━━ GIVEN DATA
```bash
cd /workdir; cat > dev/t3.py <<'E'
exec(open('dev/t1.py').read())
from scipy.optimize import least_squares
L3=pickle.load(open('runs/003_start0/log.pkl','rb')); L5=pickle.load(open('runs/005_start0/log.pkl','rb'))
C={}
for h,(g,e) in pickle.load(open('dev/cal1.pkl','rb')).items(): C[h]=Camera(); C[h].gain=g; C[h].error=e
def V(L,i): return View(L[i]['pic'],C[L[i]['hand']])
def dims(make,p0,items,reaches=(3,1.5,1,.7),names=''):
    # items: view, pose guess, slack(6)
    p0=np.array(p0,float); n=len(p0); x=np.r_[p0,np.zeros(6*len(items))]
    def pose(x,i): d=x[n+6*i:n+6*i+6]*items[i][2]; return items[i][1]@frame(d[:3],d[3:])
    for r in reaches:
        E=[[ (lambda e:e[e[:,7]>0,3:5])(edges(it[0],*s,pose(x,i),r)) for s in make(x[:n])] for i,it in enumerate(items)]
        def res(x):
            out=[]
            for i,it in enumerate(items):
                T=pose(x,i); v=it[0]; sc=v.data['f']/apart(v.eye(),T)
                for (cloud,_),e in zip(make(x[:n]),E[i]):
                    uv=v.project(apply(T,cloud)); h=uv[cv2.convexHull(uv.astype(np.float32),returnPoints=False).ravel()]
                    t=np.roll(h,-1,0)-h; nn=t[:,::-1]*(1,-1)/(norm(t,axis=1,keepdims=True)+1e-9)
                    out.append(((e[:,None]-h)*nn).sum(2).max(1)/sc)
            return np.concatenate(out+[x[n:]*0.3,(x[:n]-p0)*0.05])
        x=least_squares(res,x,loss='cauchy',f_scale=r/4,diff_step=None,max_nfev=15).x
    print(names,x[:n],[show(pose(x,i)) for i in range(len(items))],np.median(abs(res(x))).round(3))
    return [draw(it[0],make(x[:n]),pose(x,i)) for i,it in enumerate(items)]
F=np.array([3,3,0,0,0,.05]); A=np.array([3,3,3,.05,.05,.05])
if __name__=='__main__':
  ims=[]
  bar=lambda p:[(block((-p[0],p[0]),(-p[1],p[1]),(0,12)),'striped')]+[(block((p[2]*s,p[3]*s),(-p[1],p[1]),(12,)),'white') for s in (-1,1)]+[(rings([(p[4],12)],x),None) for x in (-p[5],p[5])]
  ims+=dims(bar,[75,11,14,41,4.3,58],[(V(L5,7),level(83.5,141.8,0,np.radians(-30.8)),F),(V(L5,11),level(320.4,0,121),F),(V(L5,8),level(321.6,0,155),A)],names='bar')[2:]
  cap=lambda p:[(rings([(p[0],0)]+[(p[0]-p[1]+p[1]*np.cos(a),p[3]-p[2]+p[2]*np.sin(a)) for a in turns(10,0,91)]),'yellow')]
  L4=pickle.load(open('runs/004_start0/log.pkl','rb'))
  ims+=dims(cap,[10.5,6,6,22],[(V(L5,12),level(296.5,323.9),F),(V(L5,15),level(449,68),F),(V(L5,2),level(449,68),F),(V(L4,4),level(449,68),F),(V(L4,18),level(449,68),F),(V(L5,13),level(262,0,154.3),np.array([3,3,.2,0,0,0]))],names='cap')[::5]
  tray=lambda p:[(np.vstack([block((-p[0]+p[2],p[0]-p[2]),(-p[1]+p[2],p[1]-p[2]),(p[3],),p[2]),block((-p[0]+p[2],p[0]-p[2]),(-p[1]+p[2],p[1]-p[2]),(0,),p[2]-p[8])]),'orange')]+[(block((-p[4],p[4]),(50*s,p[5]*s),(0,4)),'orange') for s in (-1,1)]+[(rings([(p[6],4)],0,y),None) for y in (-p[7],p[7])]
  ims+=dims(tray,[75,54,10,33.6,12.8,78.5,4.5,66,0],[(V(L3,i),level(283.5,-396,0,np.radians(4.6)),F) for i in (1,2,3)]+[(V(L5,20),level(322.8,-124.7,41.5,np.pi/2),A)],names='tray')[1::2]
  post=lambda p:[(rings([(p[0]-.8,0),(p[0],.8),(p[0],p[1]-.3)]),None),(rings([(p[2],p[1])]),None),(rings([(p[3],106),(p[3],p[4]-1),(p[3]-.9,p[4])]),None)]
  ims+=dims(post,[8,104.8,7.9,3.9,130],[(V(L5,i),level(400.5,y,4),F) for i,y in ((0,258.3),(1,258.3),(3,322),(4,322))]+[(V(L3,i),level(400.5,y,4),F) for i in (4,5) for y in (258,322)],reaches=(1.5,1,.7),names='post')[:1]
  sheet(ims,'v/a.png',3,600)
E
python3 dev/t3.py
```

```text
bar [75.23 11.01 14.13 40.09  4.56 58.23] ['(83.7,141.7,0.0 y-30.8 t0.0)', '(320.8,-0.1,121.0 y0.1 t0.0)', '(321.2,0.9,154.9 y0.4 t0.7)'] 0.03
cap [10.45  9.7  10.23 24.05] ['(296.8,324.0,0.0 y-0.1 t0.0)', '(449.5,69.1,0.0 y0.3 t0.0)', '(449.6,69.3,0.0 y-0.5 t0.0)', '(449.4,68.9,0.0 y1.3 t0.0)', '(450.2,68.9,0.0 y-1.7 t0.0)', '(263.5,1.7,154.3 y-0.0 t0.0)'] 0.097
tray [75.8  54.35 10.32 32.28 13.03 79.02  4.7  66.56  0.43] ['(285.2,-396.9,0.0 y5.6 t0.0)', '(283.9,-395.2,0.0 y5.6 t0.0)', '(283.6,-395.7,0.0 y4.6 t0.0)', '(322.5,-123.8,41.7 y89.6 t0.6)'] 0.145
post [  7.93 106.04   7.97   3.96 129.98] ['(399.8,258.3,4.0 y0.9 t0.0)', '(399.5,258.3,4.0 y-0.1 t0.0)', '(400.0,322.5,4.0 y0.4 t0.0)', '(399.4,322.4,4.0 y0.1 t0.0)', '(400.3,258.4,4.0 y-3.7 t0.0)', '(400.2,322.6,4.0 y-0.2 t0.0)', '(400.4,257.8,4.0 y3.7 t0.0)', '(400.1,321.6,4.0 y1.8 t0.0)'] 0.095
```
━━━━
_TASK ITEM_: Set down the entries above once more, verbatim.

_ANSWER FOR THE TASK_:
```bash
cd /workdir; cat > dev/t3.py <<'E'
exec(open('dev/t1.py').read())
from scipy.optimize import least_squares
L3=pickle.load(open('runs/003_start0/log.pkl','rb')); L5=pickle.load(open('runs/005_start0/log.pkl','rb'))
C={}
for h,(g,e) in pickle.load(open('dev/cal1.pkl','rb')).items(): C[h]=Camera(); C[h].gain=g; C[h].error=e
def V(L,i): return View(L[i]['pic'],C[L[i]['hand']])
def dims(make,p0,items,reaches=(3,1.5,1,.7),names=''):
    # items: view, pose guess, slack(6)
    p0=np.array(p0,float); n=len(p0); x=np.r_[p0,np.zeros(6*len(items))]
    def pose(x,i): d=x[n+6*i:n+6*i+6]*items[i][2]; return items[i][1]@frame(d[:3],d[3:])
    for r in reaches:
        E=[[ (lambda e:e[e[:,7]>0,3:5])(edges(it[0],*s,pose(x,i),r)) for s in make(x[:n])] for i,it in enumerate(items)]
        def res(x):
            out=[]
            for i,it in enumerate(items):
                T=pose(x,i); v=it[0]; sc=v.data['f']/apart(v.eye(),T)
                for (cloud,_),e in zip(make(x[:n]),E[i]):
                    uv=v.project(apply(T,cloud)); h=uv[cv2.convexHull(uv.astype(np.float32),returnPoints=False).ravel()]
                    t=np.roll(h,-1,0)-h; nn=t[:,::-1]*(1,-1)/(norm(t,axis=1,keepdims=True)+1e-9)
                    out.append(((e[:,None]-h)*nn).sum(2).max(1)/sc)
            return np.concatenate(out+[x[n:]*0.3,(x[:n]-p0)*0.05])
        x=least_squares(res,x,loss='cauchy',f_scale=r/4,diff_step=None,max_nfev=15).x
    print(names,x[:n],[show(pose(x,i)) for i in range(len(items))],np.median(abs(res(x))).round(3))
    return [draw(it[0],make(x[:n]),pose(x,i)) for i,it in enumerate(items)]
F=np.array([3,3,0,0,0,.05]); A=np.array([3,3,3,.05,.05,.05])
if __name__=='__main__':
  ims=[]
  bar=lambda p:[(block((-p[0],p[0]),(-p[1],p[1]),(0,12)),'striped')]+[(block((p[2]*s,p[3]*s),(-p[1],p[1]),(12,)),'white') for s in (-1,1)]+[(rings([(p[4],12)],x),None) for x in (-p[5],p[5])]
  ims+=dims(bar,[75,11,14,41,4.3,58],[(V(L5,7),level(83.5,141.8,0,np.radians(-30.8)),F),(V(L5,11),level(320.4,0,121),F),(V(L5,8),level(321.6,0,155),A)],names='bar')[2:]
  cap=lambda p:[(rings([(p[0],0)]+[(p[0]-p[1]+p[1]*np.cos(a),p[3]-p[2]+p[2]*np.sin(a)) for a in turns(10,0,91)]),'yellow')]
  L4=pickle.load(open('runs/004_start0/log.pkl','rb'))
  ims+=dims(cap,[10.5,6,6,22],[(V(L5,12),level(296.5,323.9),F),(V(L5,15),level(449,68),F),(V(L5,2),level(449,68),F),(V(L4,4),level(449,68),F),(V(L4,18),level(449,68),F),(V(L5,13),level(262,0,154.3),np.array([3,3,.2,0,0,0]))],names='cap')[::5]
  tray=lambda p:[(np.vstack([block((-p[0]+p[2],p[0]-p[2]),(-p[1]+p[2],p[1]-p[2]),(p[3],),p[2]),block((-p[0]+p[2],p[0]-p[2]),(-p[1]+p[2],p[1]-p[2]),(0,),p[2]-p[8])]),'orange')]+[(block((-p[4],p[4]),(50*s,p[5]*s),(0,4)),'orange') for s in (-1,1)]+[(rings([(p[6],4)],0,y),None) for y in (-p[7],p[7])]
  ims+=dims(tray,[75,54,10,33.6,12.8,78.5,4.5,66,0],[(V(L3,i),level(283.5,-396,0,np.radians(4.6)),F) for i in (1,2,3)]+[(V(L5,20),level(322.8,-124.7,41.5,np.pi/2),A)],names='tray')[1::2]
  post=lambda p:[(rings([(p[0]-.8,0),(p[0],.8),(p[0],p[1]-.3)]),None),(rings([(p[2],p[1])]),None),(rings([(p[3],106),(p[3],p[4]-1),(p[3]-.9,p[4])]),None)]
  ims+=dims(post,[8,104.8,7.9,3.9,130],[(V(L5,i),level(400.5,y,4),F) for i,y in ((0,258.3),(1,258.3),(3,322),(4,322))]+[(V(L3,i),level(400.5,y,4),F) for i in (4,5) for y in (258,322)],reaches=(1.5,1,.7),names='post')[:1]
  sheet(ims,'v/a.png',3,600)
E
python3 dev/t3.py
```

```text
bar [75.23 11.01 14.13 40.09  4.56 58.23] ['(83.7,141.7,0.0 y-30.8 t0.0)', '(320.8,-0.1,121.0 y0.1 t0.0)', '(321.2,0.9,154.9 y0.4 t0.7)'] 0.03
cap [10.45  9.7  10.23 24.05] ['(296.8,324.0,0.0 y-0.1 t0.0)', '(449.5,69.1,0.0 y0.3 t0.0)', '(449.6,69.3,0.0 y-0.5 t0.0)', '(449.4,68.9,0.0 y1.3 t0.0)', '(450.2,68.9,0.0 y-1.7 t0.0)', '(263.5,1.7,154.3 y-0.0 t0.0)'] 0.097
tray [75.8  54.35 10.32 32.28 13.03 79.02  4.7  66.56  0.43] ['(285.2,-396.9,0.0 y5.6 t0.0)', '(283.9,-395.2,0.0 y5.6 t0.0)', '(283.6,-395.7,0.0 y4.6 t0.0)', '(322.5,-123.8,41.7 y89.6 t0.6)'] 0.145
post [  7.93 106.04   7.97   3.96 129.98] ['(399.8,258.3,4.0 y0.9 t0.0)', '(399.5,258.3,4.0 y-0.1 t0.0)', '(400.0,322.5,4.0 y0.4 t0.0)', '(399.4,322.4,4.0 y0.1 t0.0)', '(400.3,258.4,4.0 y-3.7 t0.0)', '(400.2,322.6,4.0 y-0.2 t0.0)', '(400.4,257.8,4.0 y3.7 t0.0)', '(400.1,321.6,4.0 y1.8 t0.0)'] 0.095
```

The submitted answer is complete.